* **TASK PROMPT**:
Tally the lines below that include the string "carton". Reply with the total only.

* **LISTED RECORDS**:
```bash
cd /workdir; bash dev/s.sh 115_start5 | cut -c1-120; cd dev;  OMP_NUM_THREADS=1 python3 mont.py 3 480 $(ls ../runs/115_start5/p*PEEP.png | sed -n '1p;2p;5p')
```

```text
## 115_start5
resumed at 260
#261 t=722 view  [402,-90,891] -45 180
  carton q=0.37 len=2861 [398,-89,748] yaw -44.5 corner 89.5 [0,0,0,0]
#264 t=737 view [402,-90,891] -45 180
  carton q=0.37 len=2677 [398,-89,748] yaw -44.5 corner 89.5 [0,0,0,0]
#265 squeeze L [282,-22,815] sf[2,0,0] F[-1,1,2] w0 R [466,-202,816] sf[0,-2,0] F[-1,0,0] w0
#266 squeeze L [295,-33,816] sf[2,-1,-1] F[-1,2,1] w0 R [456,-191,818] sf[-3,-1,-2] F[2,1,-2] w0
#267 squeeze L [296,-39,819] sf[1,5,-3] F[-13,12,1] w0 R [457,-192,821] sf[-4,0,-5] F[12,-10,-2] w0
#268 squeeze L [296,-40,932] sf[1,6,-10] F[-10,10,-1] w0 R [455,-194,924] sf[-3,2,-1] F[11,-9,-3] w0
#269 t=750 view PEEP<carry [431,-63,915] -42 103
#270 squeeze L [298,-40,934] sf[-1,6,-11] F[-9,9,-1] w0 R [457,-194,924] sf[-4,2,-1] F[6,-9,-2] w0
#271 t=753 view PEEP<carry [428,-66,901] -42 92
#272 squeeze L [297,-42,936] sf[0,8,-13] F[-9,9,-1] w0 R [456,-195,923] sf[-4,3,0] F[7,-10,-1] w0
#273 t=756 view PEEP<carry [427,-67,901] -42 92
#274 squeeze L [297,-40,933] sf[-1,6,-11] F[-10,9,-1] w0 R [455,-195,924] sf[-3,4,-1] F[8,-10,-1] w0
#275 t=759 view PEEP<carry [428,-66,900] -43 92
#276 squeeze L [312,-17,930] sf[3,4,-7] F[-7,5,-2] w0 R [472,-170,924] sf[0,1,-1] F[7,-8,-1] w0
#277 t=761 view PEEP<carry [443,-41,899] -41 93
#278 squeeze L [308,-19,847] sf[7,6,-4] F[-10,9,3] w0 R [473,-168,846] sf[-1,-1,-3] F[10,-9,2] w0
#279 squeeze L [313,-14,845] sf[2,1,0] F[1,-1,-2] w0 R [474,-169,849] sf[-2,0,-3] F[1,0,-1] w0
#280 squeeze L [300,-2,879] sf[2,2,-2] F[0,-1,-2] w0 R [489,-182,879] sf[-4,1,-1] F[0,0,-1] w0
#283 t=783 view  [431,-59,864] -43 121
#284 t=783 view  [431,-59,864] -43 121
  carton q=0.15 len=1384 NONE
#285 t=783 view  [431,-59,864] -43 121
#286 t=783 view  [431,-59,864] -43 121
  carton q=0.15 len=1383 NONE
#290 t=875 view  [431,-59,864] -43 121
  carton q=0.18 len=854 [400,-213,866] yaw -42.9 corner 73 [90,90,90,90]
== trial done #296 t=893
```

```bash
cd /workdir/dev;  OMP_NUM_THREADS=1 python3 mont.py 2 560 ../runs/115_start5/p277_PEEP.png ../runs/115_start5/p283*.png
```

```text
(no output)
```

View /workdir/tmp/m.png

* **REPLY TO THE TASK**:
5